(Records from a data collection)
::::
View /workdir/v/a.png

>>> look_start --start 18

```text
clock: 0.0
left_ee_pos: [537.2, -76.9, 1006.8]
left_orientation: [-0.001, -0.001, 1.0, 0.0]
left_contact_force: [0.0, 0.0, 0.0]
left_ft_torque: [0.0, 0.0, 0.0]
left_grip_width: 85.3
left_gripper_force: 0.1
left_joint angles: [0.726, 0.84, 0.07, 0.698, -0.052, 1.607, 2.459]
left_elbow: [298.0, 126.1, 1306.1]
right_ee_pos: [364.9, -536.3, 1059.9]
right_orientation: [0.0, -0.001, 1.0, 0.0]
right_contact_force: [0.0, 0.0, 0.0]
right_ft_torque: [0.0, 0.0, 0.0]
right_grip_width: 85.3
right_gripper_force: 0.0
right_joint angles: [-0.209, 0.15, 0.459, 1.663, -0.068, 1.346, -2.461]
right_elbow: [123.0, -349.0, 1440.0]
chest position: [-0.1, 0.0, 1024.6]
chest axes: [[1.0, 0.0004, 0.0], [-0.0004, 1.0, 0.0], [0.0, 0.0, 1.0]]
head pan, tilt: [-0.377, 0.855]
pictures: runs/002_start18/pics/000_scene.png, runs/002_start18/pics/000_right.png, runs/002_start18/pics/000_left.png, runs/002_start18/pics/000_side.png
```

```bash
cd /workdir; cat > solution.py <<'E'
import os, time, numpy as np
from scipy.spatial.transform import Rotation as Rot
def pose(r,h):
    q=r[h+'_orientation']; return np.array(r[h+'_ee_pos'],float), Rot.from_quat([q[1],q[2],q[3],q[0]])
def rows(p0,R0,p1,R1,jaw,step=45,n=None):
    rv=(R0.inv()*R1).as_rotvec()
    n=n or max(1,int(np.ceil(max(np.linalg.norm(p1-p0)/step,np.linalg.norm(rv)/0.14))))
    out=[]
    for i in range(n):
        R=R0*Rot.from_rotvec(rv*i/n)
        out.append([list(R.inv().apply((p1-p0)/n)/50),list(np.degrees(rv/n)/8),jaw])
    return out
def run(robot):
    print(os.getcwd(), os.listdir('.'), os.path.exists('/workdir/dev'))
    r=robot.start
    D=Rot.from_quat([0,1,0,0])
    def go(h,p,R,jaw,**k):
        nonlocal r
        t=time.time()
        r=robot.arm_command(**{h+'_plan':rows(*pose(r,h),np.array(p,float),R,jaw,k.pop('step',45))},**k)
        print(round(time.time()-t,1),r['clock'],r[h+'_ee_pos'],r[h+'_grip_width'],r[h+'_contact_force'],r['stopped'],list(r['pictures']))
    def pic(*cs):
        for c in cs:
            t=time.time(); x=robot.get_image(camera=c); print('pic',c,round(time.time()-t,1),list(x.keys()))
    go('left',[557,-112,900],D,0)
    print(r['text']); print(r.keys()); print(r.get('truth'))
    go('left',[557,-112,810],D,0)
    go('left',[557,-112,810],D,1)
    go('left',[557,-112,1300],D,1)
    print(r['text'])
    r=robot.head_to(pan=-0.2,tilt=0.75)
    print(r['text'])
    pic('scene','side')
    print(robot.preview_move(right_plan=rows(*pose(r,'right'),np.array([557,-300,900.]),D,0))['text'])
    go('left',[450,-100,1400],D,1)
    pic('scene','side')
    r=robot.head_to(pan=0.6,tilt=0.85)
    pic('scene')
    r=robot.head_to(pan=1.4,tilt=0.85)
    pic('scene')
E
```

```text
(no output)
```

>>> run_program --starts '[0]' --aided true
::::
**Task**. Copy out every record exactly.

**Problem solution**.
View /workdir/v/a.png

>>> look_start --start 18

```text
clock: 0.0
left_ee_pos: [537.2, -76.9, 1006.8]
left_orientation: [-0.001, -0.001, 1.0, 0.0]
left_contact_force: [0.0, 0.0, 0.0]
left_ft_torque: [0.0, 0.0, 0.0]
left_grip_width: 85.3
left_gripper_force: 0.1
left_joint angles: [0.726, 0.84, 0.07, 0.698, -0.052, 1.607, 2.459]
left_elbow: [298.0, 126.1, 1306.1]
right_ee_pos: [364.9, -536.3, 1059.9]
right_orientation: [0.0, -0.001, 1.0, 0.0]
right_contact_force: [0.0, 0.0, 0.0]
right_ft_torque: [0.0, 0.0, 0.0]
right_grip_width: 85.3
right_gripper_force: 0.0
right_joint angles: [-0.209, 0.15, 0.459, 1.663, -0.068, 1.346, -2.461]
right_elbow: [123.0, -349.0, 1440.0]
chest position: [-0.1, 0.0, 1024.6]
chest axes: [[1.0, 0.0004, 0.0], [-0.0004, 1.0, 0.0], [0.0, 0.0, 1.0]]
head pan, tilt: [-0.377, 0.855]
pictures: runs/002_start18/pics/000_scene.png, runs/002_start18/pics/000_right.png, runs/002_start18/pics/000_left.png, runs/002_start18/pics/000_side.png
```

```bash
cd /workdir; cat > solution.py <<'E'
import os, time, numpy as np
from scipy.spatial.transform import Rotation as Rot
def pose(r,h):
    q=r[h+'_orientation']; return np.array(r[h+'_ee_pos'],float), Rot.from_quat([q[1],q[2],q[3],q[0]])
def rows(p0,R0,p1,R1,jaw,step=45,n=None):
    rv=(R0.inv()*R1).as_rotvec()
    n=n or max(1,int(np.ceil(max(np.linalg.norm(p1-p0)/step,np.linalg.norm(rv)/0.14))))
    out=[]
    for i in range(n):
        R=R0*Rot.from_rotvec(rv*i/n)
        out.append([list(R.inv().apply((p1-p0)/n)/50),list(np.degrees(rv/n)/8),jaw])
    return out
def run(robot):
    print(os.getcwd(), os.listdir('.'), os.path.exists('/workdir/dev'))
    r=robot.start
    D=Rot.from_quat([0,1,0,0])
    def go(h,p,R,jaw,**k):
        nonlocal r
        t=time.time()
        r=robot.arm_command(**{h+'_plan':rows(*pose(r,h),np.array(p,float),R,jaw,k.pop('step',45))},**k)
        print(round(time.time()-t,1),r['clock'],r[h+'_ee_pos'],r[h+'_grip_width'],r[h+'_contact_force'],r['stopped'],list(r['pictures']))
    def pic(*cs):
        for c in cs:
            t=time.time(); x=robot.get_image(camera=c); print('pic',c,round(time.time()-t,1),list(x.keys()))
    go('left',[557,-112,900],D,0)
    print(r['text']); print(r.keys()); print(r.get('truth'))
    go('left',[557,-112,810],D,0)
    go('left',[557,-112,810],D,1)
    go('left',[557,-112,1300],D,1)
    print(r['text'])
    r=robot.head_to(pan=-0.2,tilt=0.75)
    print(r['text'])
    pic('scene','side')
    print(robot.preview_move(right_plan=rows(*pose(r,'right'),np.array([557,-300,900.]),D,0))['text'])
    go('left',[450,-100,1400],D,1)
    pic('scene','side')
    r=robot.head_to(pan=0.6,tilt=0.85)
    pic('scene')
    r=robot.head_to(pan=1.4,tilt=0.85)
    pic('scene')
E
```

```text
(no output)
```

>>> run_program --starts '[0]' --aided true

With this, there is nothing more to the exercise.